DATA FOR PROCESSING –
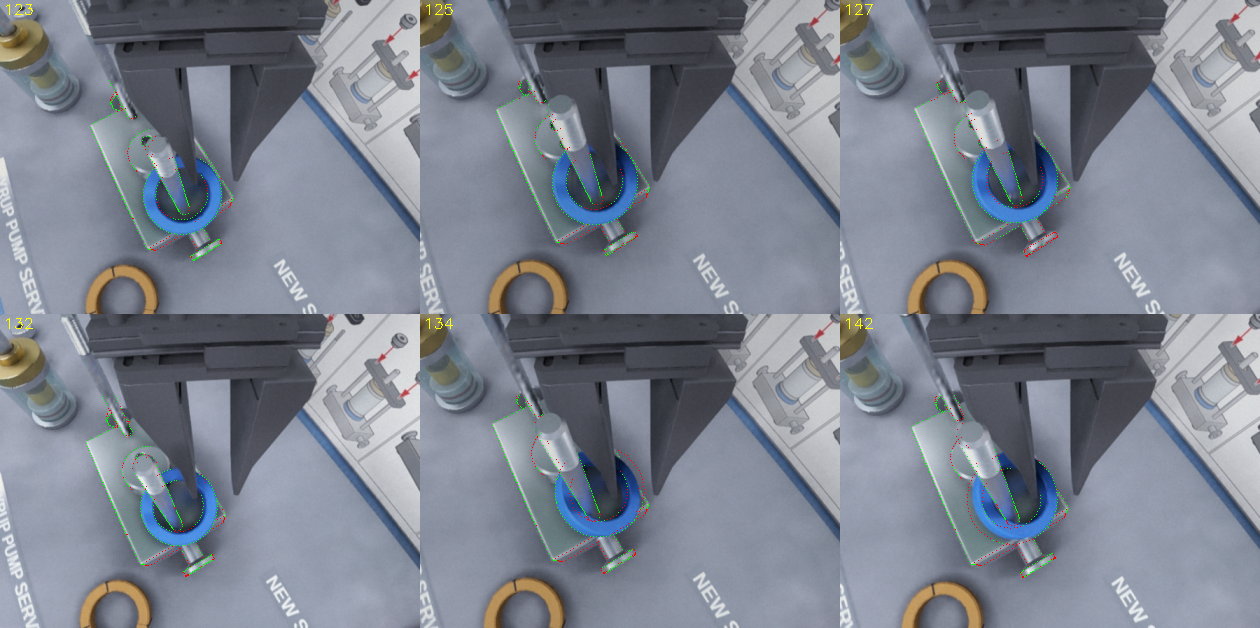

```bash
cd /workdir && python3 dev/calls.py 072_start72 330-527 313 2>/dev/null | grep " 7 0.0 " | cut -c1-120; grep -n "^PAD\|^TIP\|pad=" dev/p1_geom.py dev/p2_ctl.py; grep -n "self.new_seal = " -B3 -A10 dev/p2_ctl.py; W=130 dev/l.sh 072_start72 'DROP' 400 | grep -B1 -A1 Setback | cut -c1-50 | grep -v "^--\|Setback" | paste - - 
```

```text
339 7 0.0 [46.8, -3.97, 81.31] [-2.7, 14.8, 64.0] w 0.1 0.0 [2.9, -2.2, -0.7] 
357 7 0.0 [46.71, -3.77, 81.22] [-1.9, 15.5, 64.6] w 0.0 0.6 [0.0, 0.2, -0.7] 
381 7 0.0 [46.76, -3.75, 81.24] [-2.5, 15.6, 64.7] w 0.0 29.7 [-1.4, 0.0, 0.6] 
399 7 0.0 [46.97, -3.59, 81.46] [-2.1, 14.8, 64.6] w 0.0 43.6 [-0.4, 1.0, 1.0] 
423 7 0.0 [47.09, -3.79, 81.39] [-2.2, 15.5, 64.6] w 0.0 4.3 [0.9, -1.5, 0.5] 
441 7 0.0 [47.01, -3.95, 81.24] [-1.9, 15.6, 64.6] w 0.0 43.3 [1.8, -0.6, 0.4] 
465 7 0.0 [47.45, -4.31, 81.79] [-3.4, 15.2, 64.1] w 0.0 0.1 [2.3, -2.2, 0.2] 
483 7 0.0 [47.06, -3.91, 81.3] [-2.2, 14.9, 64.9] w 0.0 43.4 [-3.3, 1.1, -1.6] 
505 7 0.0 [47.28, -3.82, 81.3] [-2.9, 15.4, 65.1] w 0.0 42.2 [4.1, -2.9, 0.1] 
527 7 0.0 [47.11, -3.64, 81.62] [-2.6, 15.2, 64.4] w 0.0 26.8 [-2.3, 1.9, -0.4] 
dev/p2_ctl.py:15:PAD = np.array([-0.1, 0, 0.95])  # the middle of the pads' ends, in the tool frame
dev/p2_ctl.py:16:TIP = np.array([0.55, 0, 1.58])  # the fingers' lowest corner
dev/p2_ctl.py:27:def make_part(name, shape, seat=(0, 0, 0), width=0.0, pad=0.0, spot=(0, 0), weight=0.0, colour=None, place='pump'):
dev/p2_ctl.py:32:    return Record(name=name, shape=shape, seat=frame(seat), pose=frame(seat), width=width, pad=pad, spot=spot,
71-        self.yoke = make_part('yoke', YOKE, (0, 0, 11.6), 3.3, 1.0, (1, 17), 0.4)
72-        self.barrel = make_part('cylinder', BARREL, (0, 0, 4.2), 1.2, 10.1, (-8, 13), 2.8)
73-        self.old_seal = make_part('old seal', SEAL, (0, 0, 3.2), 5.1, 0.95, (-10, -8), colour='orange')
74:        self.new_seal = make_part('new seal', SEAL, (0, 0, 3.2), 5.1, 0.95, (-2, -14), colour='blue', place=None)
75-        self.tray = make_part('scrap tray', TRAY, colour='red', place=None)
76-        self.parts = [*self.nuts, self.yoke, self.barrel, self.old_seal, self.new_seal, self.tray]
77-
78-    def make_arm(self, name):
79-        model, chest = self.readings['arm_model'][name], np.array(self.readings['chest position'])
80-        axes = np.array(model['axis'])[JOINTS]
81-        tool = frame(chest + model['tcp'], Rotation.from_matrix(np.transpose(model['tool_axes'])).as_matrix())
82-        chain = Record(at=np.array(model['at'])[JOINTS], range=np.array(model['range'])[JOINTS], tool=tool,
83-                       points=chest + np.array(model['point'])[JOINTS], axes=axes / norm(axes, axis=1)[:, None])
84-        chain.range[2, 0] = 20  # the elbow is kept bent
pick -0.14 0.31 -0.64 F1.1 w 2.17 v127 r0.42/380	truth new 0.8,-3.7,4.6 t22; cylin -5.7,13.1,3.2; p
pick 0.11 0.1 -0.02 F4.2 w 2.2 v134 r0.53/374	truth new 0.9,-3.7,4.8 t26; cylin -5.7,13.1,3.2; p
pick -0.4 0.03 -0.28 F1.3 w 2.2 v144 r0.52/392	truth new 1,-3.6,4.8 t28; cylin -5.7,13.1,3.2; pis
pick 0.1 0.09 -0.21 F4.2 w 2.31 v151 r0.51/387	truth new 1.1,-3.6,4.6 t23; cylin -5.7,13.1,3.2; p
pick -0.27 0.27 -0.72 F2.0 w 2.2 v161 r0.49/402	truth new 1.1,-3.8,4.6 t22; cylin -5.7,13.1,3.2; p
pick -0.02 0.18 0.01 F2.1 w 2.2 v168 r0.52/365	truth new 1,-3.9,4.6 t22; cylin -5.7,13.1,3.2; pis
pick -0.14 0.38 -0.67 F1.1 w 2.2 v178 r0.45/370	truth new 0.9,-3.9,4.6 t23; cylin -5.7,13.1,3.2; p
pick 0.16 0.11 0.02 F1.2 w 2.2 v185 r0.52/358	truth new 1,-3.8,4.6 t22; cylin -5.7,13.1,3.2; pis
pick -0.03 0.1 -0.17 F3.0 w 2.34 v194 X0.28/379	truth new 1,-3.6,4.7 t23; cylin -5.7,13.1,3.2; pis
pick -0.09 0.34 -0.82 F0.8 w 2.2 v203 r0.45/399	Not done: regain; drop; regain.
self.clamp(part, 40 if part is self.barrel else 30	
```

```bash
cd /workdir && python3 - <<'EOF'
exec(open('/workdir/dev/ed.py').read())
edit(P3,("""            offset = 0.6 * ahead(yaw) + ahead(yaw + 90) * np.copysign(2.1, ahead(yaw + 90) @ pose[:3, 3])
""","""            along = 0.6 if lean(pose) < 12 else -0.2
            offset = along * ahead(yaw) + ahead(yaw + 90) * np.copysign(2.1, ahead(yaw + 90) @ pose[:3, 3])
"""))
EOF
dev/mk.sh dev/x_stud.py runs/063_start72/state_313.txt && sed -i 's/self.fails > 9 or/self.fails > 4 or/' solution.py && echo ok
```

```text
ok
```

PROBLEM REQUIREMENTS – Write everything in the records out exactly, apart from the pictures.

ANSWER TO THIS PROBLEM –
```bash
cd /workdir && python3 dev/calls.py 072_start72 330-527 313 2>/dev/null | grep " 7 0.0 " | cut -c1-120; grep -n "^PAD\|^TIP\|pad=" dev/p1_geom.py dev/p2_ctl.py; grep -n "self.new_seal = " -B3 -A10 dev/p2_ctl.py; W=130 dev/l.sh 072_start72 'DROP' 400 | grep -B1 -A1 Setback | cut -c1-50 | grep -v "^--\|Setback" | paste - - 
```

```text
339 7 0.0 [46.8, -3.97, 81.31] [-2.7, 14.8, 64.0] w 0.1 0.0 [2.9, -2.2, -0.7] 
357 7 0.0 [46.71, -3.77, 81.22] [-1.9, 15.5, 64.6] w 0.0 0.6 [0.0, 0.2, -0.7] 
381 7 0.0 [46.76, -3.75, 81.24] [-2.5, 15.6, 64.7] w 0.0 29.7 [-1.4, 0.0, 0.6] 
399 7 0.0 [46.97, -3.59, 81.46] [-2.1, 14.8, 64.6] w 0.0 43.6 [-0.4, 1.0, 1.0] 
423 7 0.0 [47.09, -3.79, 81.39] [-2.2, 15.5, 64.6] w 0.0 4.3 [0.9, -1.5, 0.5] 
441 7 0.0 [47.01, -3.95, 81.24] [-1.9, 15.6, 64.6] w 0.0 43.3 [1.8, -0.6, 0.4] 
465 7 0.0 [47.45, -4.31, 81.79] [-3.4, 15.2, 64.1] w 0.0 0.1 [2.3, -2.2, 0.2] 
483 7 0.0 [47.06, -3.91, 81.3] [-2.2, 14.9, 64.9] w 0.0 43.4 [-3.3, 1.1, -1.6] 
505 7 0.0 [47.28, -3.82, 81.3] [-2.9, 15.4, 65.1] w 0.0 42.2 [4.1, -2.9, 0.1] 
527 7 0.0 [47.11, -3.64, 81.62] [-2.6, 15.2, 64.4] w 0.0 26.8 [-2.3, 1.9, -0.4] 
dev/p2_ctl.py:15:PAD = np.array([-0.1, 0, 0.95])  # the middle of the pads' ends, in the tool frame
dev/p2_ctl.py:16:TIP = np.array([0.55, 0, 1.58])  # the fingers' lowest corner
dev/p2_ctl.py:27:def make_part(name, shape, seat=(0, 0, 0), width=0.0, pad=0.0, spot=(0, 0), weight=0.0, colour=None, place='pump'):
dev/p2_ctl.py:32:    return Record(name=name, shape=shape, seat=frame(seat), pose=frame(seat), width=width, pad=pad, spot=spot,
71-        self.yoke = make_part('yoke', YOKE, (0, 0, 11.6), 3.3, 1.0, (1, 17), 0.4)
72-        self.barrel = make_part('cylinder', BARREL, (0, 0, 4.2), 1.2, 10.1, (-8, 13), 2.8)
73-        self.old_seal = make_part('old seal', SEAL, (0, 0, 3.2), 5.1, 0.95, (-10, -8), colour='orange')
74:        self.new_seal = make_part('new seal', SEAL, (0, 0, 3.2), 5.1, 0.95, (-2, -14), colour='blue', place=None)
75-        self.tray = make_part('scrap tray', TRAY, colour='red', place=None)
76-        self.parts = [*self.nuts, self.yoke, self.barrel, self.old_seal, self.new_seal, self.tray]
77-
78-    def make_arm(self, name):
79-        model, chest = self.readings['arm_model'][name], np.array(self.readings['chest position'])
80-        axes = np.array(model['axis'])[JOINTS]
81-        tool = frame(chest + model['tcp'], Rotation.from_matrix(np.transpose(model['tool_axes'])).as_matrix())
82-        chain = Record(at=np.array(model['at'])[JOINTS], range=np.array(model['range'])[JOINTS], tool=tool,
83-                       points=chest + np.array(model['point'])[JOINTS], axes=axes / norm(axes, axis=1)[:, None])
84-        chain.range[2, 0] = 20  # the elbow is kept bent
pick -0.14 0.31 -0.64 F1.1 w 2.17 v127 r0.42/380	truth new 0.8,-3.7,4.6 t22; cylin -5.7,13.1,3.2; p
pick 0.11 0.1 -0.02 F4.2 w 2.2 v134 r0.53/374	truth new 0.9,-3.7,4.8 t26; cylin -5.7,13.1,3.2; p
pick -0.4 0.03 -0.28 F1.3 w 2.2 v144 r0.52/392	truth new 1,-3.6,4.8 t28; cylin -5.7,13.1,3.2; pis
pick 0.1 0.09 -0.21 F4.2 w 2.31 v151 r0.51/387	truth new 1.1,-3.6,4.6 t23; cylin -5.7,13.1,3.2; p
pick -0.27 0.27 -0.72 F2.0 w 2.2 v161 r0.49/402	truth new 1.1,-3.8,4.6 t22; cylin -5.7,13.1,3.2; p
pick -0.02 0.18 0.01 F2.1 w 2.2 v168 r0.52/365	truth new 1,-3.9,4.6 t22; cylin -5.7,13.1,3.2; pis
pick -0.14 0.38 -0.67 F1.1 w 2.2 v178 r0.45/370	truth new 0.9,-3.9,4.6 t23; cylin -5.7,13.1,3.2; p
pick 0.16 0.11 0.02 F1.2 w 2.2 v185 r0.52/358	truth new 1,-3.8,4.6 t22; cylin -5.7,13.1,3.2; pis
pick -0.03 0.1 -0.17 F3.0 w 2.34 v194 X0.28/379	truth new 1,-3.6,4.7 t23; cylin -5.7,13.1,3.2; pis
pick -0.09 0.34 -0.82 F0.8 w 2.2 v203 r0.45/399	Not done: regain; drop; regain.
self.clamp(part, 40 if part is self.barrel else 30	
```

```bash
cd /workdir && python3 - <<'EOF'
exec(open('/workdir/dev/ed.py').read())
edit(P3,("""            offset = 0.6 * ahead(yaw) + ahead(yaw + 90) * np.copysign(2.1, ahead(yaw + 90) @ pose[:3, 3])
""","""            along = 0.6 if lean(pose) < 12 else -0.2
            offset = along * ahead(yaw) + ahead(yaw + 90) * np.copysign(2.1, ahead(yaw + 90) @ pose[:3, 3])
"""))
EOF
dev/mk.sh dev/x_stud.py runs/063_start72/state_313.txt && sed -i 's/self.fails > 9 or/self.fails > 4 or/' solution.py && echo ok
```

```text
ok
```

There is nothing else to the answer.